De regreso a la oficina, con mil pendientes rondando su cabeza, el afán del día y la prisa por llegar la invadían.
 El celular sonó. En la pantalla apareció el nombre de Manuel.
—¿Aló, Manuel? ¿Cómo va todo? —preguntó mientras maniobraba entre el tráfico.
 —Muy bien, señorita.
 —Deja de llamarme así —respondió con una ligera sonrisa—. Dime Vicky, recuerda que no estamos frente a ningún cliente.
 —Sí, señorita... perdón, Vicky. —Manuel carraspeó—. El motivo de mi llamada es informarle que, desde las siete de la mañana, la están esperando en la oficina. Dicen que no se marcharán hasta hablar con usted.
 —¿Quiénes son? Ya tengo la agenda organizada… No me digas que olvidaste agendar una cita, mi despistado favorito.
 —No, Vicky, le insisto. Está aquí la esposa del señor Ferrer, la señora Amanda Ferrer. Me comentó que fue gran amiga de su padre… y dice que es urgente hablar con usted.
El tono de Victoria cambió de inmediato.
 Su mente se llenó de recuerdos difusos. Años atrás, su padre le había hablado mucho de la familia Ferrer. Siempre insistía en ir a visitarlos, pero ella, absorbida por el trabajo, aplazaba una y otra vez el encuentro.
 Nunca los conoció.
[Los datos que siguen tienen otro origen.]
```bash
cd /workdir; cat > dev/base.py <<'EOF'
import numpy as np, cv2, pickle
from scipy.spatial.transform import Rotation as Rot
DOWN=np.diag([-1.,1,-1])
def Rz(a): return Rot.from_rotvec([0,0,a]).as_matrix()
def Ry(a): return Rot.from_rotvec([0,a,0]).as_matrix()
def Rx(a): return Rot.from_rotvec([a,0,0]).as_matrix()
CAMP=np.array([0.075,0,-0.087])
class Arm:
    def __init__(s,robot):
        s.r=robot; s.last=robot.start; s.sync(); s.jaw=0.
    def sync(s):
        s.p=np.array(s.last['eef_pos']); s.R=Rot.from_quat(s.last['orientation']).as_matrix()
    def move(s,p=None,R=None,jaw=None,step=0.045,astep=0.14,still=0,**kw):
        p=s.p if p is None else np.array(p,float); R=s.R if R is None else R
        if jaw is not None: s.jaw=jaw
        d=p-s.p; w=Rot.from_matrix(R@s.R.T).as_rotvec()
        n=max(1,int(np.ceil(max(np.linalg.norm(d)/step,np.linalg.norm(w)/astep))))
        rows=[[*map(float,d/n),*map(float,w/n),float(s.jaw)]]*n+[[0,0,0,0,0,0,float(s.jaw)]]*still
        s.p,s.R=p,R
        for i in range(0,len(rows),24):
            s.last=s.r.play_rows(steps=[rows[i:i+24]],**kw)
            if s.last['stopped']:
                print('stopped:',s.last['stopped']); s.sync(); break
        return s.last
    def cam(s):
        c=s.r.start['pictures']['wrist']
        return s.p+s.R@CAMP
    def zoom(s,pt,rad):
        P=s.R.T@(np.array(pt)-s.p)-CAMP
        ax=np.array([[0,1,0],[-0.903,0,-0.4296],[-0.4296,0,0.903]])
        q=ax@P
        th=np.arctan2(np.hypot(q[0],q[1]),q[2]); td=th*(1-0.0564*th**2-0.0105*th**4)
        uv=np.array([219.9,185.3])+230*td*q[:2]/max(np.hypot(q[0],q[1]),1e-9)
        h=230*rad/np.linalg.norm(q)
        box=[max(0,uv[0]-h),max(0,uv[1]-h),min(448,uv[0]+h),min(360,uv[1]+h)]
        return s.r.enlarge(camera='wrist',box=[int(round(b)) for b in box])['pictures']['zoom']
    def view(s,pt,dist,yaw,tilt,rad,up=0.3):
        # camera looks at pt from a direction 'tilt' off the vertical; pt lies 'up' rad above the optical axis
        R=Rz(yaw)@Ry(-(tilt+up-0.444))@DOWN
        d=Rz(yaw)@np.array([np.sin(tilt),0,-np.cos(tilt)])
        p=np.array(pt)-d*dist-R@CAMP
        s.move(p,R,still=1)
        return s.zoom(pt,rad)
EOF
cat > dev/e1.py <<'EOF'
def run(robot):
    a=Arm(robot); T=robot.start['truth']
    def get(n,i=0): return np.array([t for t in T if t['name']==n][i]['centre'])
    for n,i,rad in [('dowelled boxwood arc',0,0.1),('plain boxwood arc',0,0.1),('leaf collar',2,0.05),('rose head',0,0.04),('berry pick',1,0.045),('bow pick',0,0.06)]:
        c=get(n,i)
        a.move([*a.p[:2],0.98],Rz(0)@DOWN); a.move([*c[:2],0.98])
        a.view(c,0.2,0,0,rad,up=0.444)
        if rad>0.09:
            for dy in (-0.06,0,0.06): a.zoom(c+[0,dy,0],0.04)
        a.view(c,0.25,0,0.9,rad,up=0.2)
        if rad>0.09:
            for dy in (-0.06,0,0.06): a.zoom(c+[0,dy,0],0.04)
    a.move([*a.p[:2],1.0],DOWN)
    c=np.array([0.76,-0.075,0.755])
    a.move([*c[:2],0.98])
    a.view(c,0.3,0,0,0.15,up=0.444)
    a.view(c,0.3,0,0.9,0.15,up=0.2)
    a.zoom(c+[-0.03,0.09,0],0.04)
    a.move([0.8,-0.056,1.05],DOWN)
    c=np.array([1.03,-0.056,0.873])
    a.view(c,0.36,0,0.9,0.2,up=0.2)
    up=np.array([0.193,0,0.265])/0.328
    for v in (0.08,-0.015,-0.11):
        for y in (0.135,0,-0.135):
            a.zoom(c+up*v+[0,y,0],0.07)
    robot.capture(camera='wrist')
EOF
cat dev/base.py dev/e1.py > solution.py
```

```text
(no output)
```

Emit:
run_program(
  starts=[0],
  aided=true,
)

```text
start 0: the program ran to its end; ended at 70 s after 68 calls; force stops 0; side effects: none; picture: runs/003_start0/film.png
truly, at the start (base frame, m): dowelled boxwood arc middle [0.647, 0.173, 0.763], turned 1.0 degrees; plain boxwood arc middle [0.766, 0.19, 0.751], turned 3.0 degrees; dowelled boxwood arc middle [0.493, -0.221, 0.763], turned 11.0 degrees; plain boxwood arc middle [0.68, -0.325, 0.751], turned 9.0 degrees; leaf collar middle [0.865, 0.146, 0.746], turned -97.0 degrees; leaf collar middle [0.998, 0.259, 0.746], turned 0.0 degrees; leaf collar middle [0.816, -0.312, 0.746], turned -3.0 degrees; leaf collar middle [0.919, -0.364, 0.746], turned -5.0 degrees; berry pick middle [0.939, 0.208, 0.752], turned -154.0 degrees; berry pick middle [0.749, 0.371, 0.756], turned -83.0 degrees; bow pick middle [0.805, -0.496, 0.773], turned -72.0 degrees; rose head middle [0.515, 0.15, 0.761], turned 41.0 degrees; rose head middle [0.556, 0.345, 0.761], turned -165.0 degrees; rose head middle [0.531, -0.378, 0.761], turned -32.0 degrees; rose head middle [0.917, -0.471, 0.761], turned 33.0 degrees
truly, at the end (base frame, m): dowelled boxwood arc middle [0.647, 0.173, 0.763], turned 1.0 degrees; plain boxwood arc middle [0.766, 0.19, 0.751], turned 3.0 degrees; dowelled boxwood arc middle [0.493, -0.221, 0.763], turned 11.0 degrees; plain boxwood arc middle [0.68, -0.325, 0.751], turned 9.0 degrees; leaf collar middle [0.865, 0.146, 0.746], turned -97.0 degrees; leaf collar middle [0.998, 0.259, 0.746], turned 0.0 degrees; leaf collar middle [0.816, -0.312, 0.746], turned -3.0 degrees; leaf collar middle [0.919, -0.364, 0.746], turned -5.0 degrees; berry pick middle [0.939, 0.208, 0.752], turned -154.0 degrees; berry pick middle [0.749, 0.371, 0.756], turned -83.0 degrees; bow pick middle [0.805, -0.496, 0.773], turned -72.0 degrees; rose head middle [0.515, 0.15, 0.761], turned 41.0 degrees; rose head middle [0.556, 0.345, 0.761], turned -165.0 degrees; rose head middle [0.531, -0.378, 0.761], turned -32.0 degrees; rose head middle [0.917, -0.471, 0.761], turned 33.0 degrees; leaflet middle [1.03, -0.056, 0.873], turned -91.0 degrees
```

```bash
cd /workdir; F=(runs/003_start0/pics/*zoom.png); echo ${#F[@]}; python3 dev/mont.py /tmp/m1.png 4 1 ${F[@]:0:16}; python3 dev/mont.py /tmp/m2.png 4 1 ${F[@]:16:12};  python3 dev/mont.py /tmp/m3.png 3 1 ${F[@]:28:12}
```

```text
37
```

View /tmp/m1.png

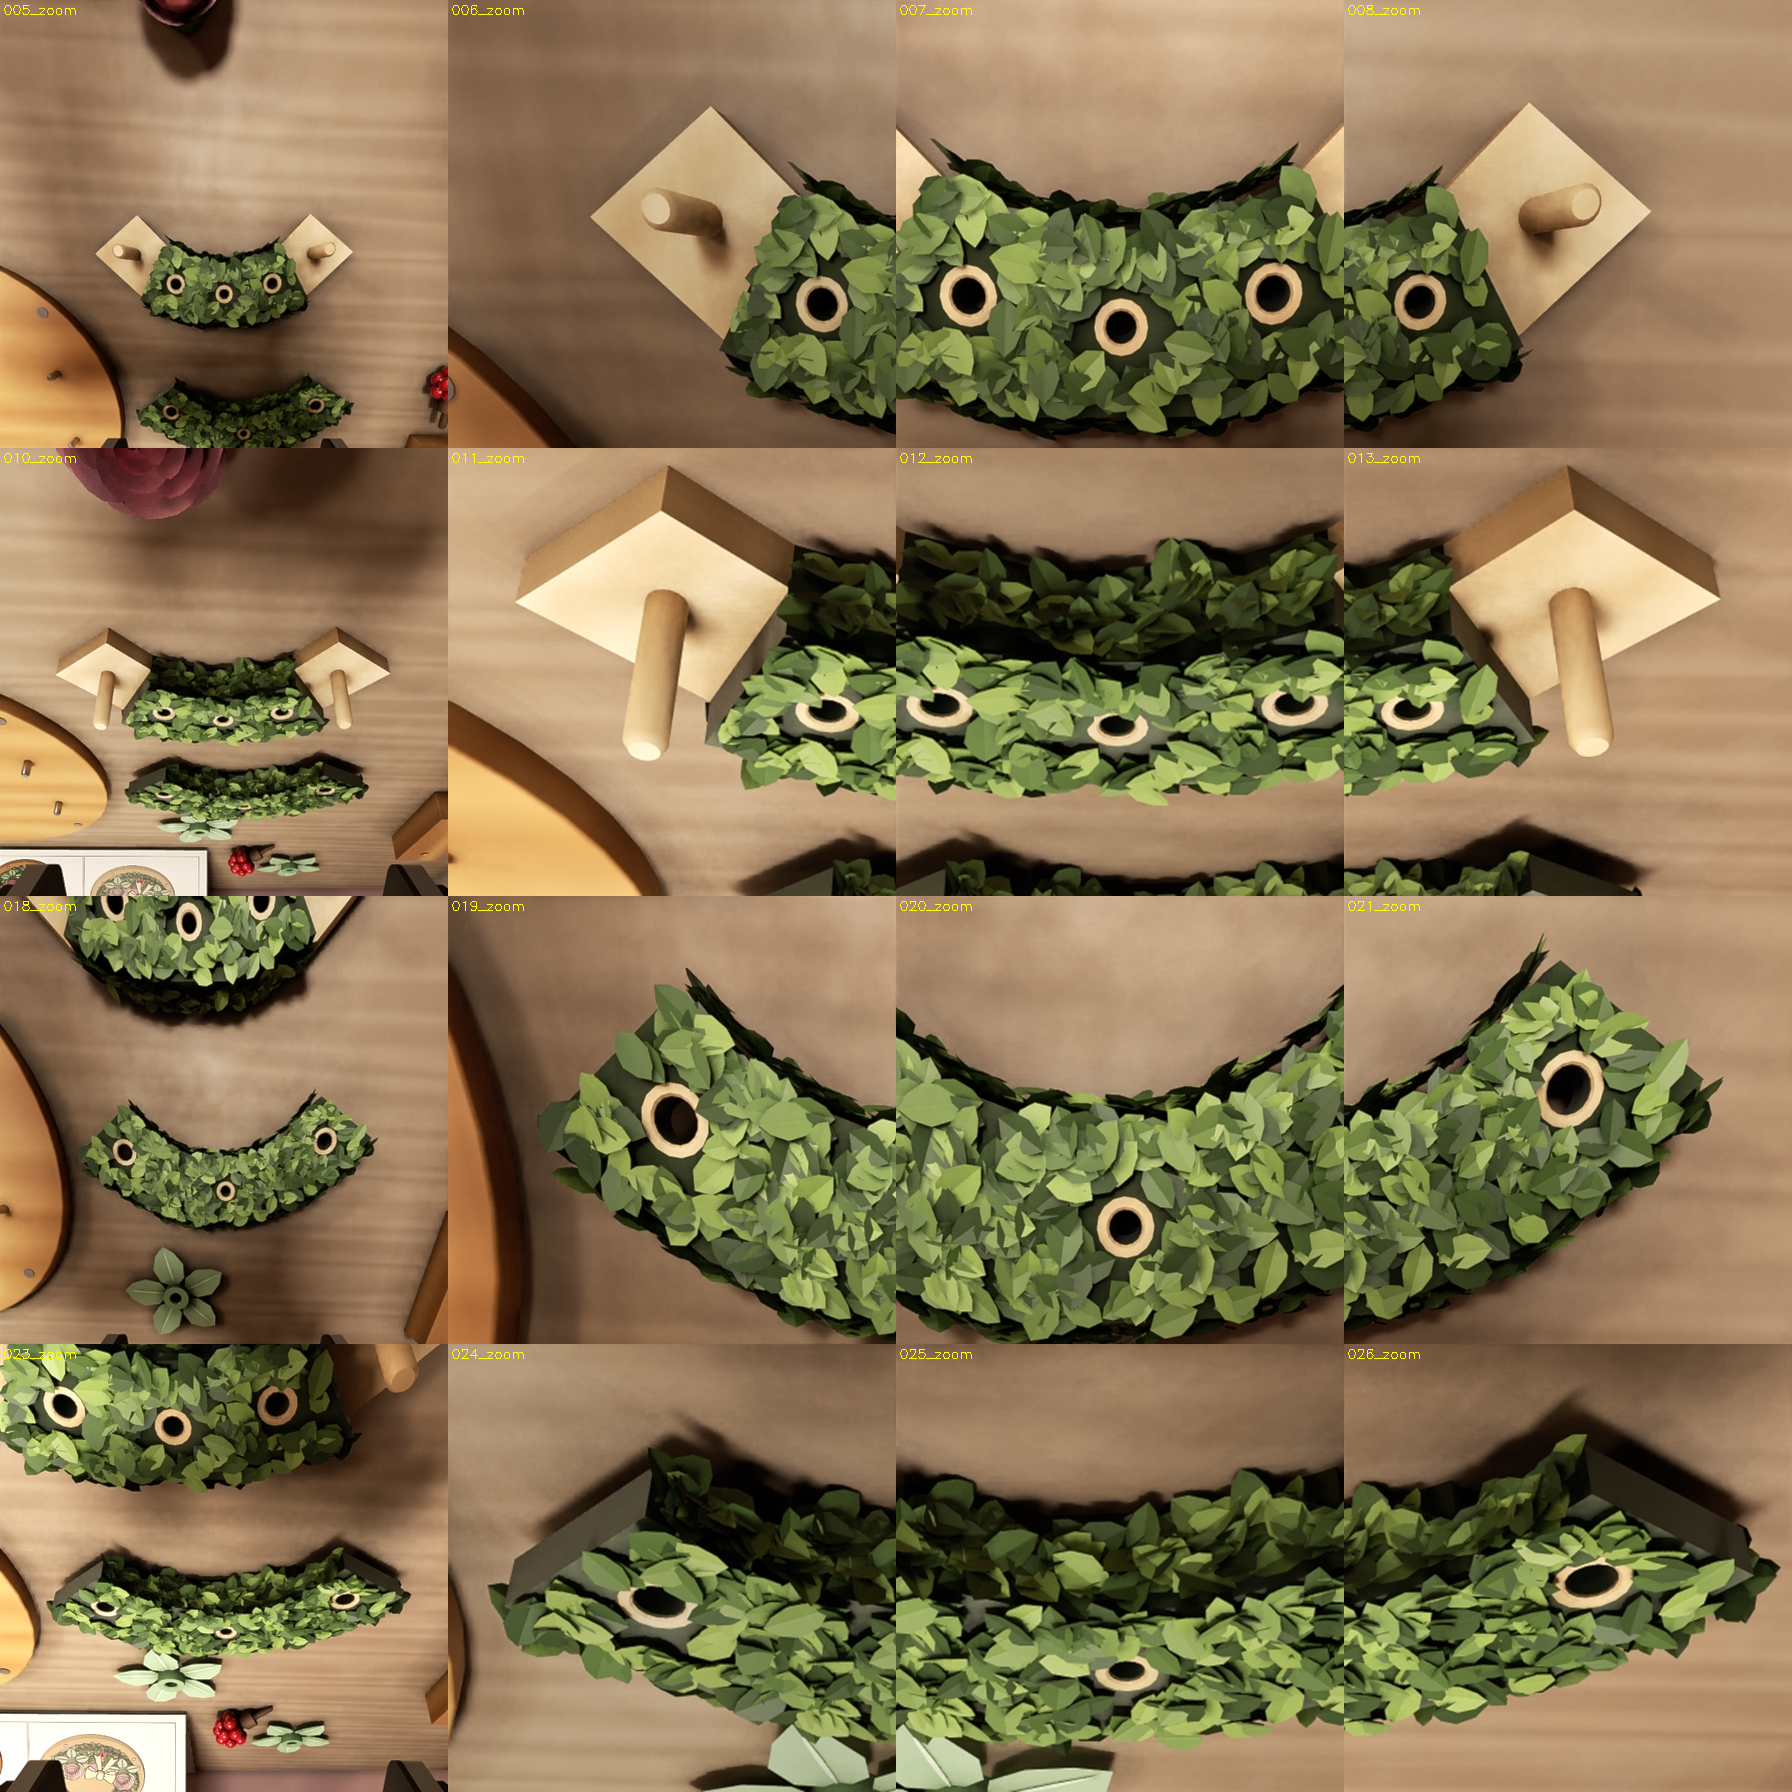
Y ahora, el nombre de esa familia resonaba como un eco del pasado, trayendo consigo una extraña sensación de nostalgia y culpa.
—¿Señorita?... ¿Aló? —la voz de Manuel la sacó de sus pensamientos.
 —Sí, Manuel… dile a la señora Ferrer que en cinco minutos estaré con ella —respondió, intentando disimular el temblor en su voz—. Y agradécele por su paciencia.
Colgó el teléfono y respiró hondo.
 El destino, pensó, tenía una manera curiosa de cerrar los círculos.